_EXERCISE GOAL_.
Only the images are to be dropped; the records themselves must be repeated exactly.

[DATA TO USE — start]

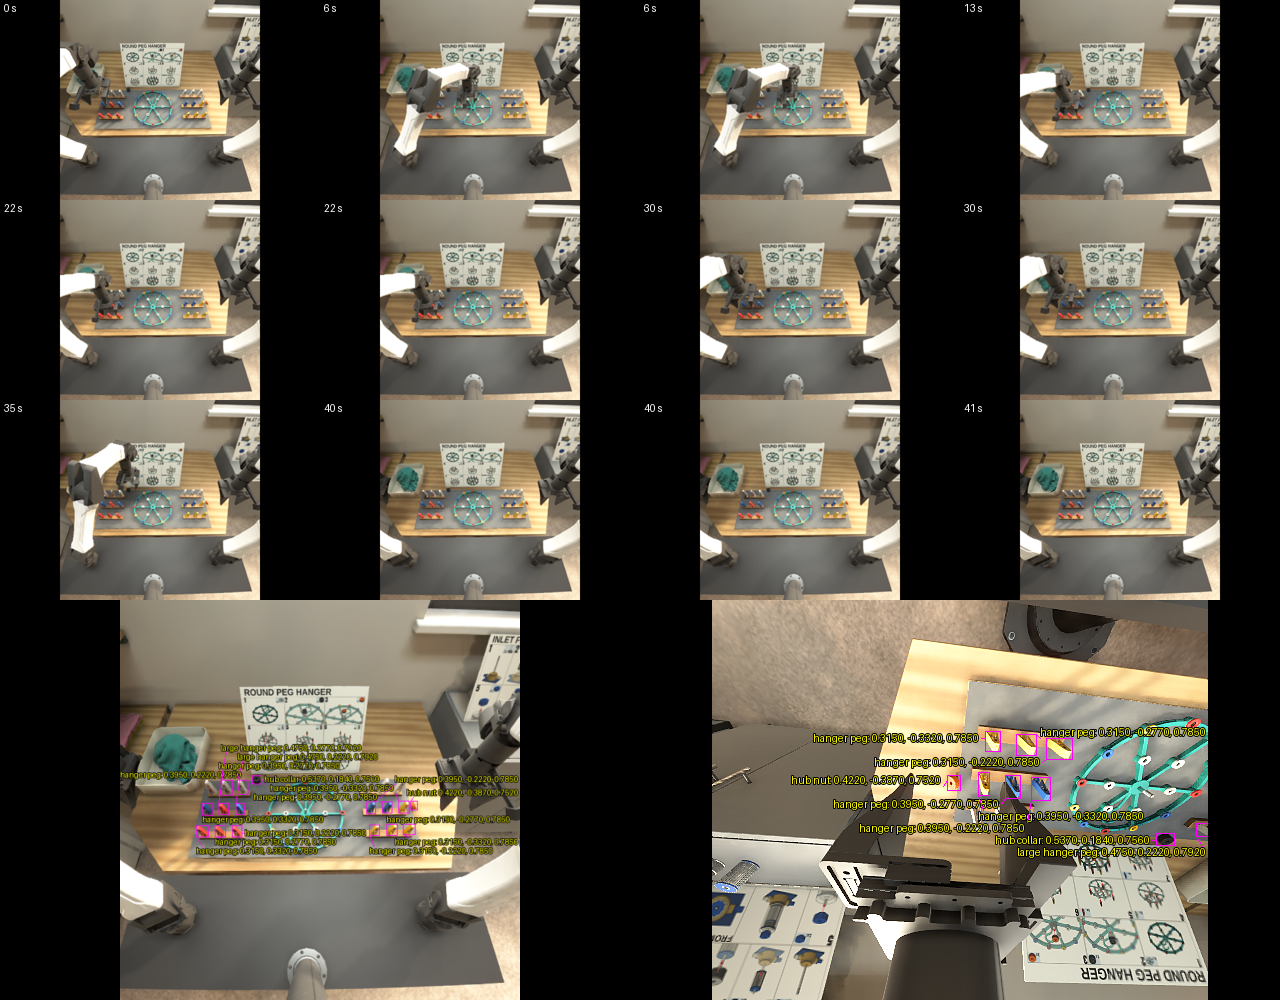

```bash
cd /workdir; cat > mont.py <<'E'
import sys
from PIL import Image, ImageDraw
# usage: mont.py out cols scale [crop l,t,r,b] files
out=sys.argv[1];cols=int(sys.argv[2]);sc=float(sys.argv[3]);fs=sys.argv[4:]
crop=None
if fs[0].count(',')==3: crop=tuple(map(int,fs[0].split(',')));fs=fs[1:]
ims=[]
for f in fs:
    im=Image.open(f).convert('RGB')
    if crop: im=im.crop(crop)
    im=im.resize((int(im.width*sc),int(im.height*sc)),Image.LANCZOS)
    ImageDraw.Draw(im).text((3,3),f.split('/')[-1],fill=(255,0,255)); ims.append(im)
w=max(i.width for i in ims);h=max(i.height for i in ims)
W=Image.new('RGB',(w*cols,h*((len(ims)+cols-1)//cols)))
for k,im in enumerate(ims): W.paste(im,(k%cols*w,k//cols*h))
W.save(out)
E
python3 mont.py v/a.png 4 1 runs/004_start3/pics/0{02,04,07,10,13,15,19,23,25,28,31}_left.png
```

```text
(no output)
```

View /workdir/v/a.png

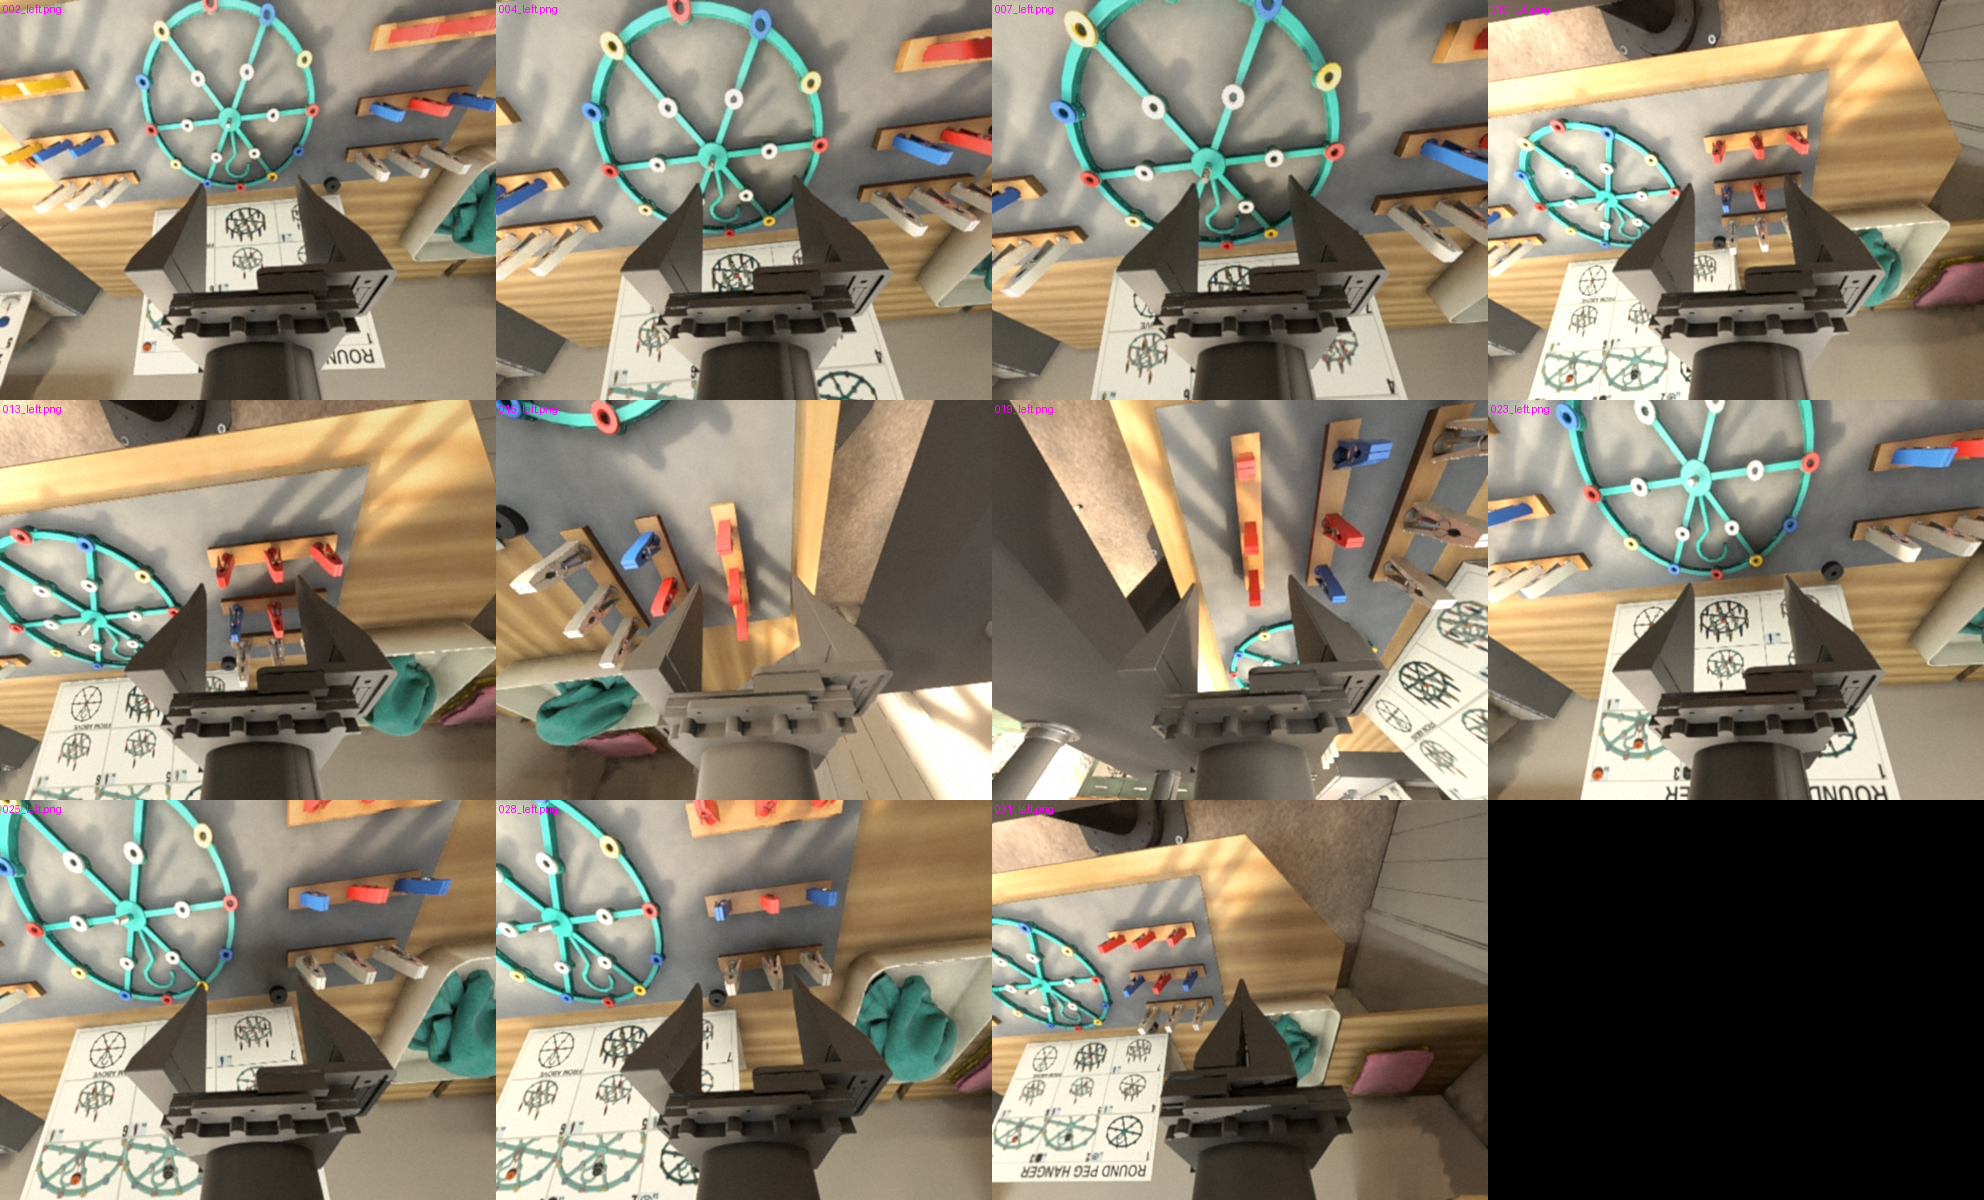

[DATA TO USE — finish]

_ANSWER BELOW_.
```bash
cd /workdir; cat > mont.py <<'E'
import sys
from PIL import Image, ImageDraw
# usage: mont.py out cols scale [crop l,t,r,b] files
out=sys.argv[1];cols=int(sys.argv[2]);sc=float(sys.argv[3]);fs=sys.argv[4:]
crop=None
if fs[0].count(',')==3: crop=tuple(map(int,fs[0].split(',')));fs=fs[1:]
ims=[]
for f in fs:
    im=Image.open(f).convert('RGB')
    if crop: im=im.crop(crop)
    im=im.resize((int(im.width*sc),int(im.height*sc)),Image.LANCZOS)
    ImageDraw.Draw(im).text((3,3),f.split('/')[-1],fill=(255,0,255)); ims.append(im)
w=max(i.width for i in ims);h=max(i.height for i in ims)
W=Image.new('RGB',(w*cols,h*((len(ims)+cols-1)//cols)))
for k,im in enumerate(ims): W.paste(im,(k%cols*w,k//cols*h))
W.save(out)
E
python3 mont.py v/a.png 4 1 runs/004_start3/pics/0{02,04,07,10,13,15,19,23,25,28,31}_left.png
```

```text
(no output)
```

View /workdir/v/a.png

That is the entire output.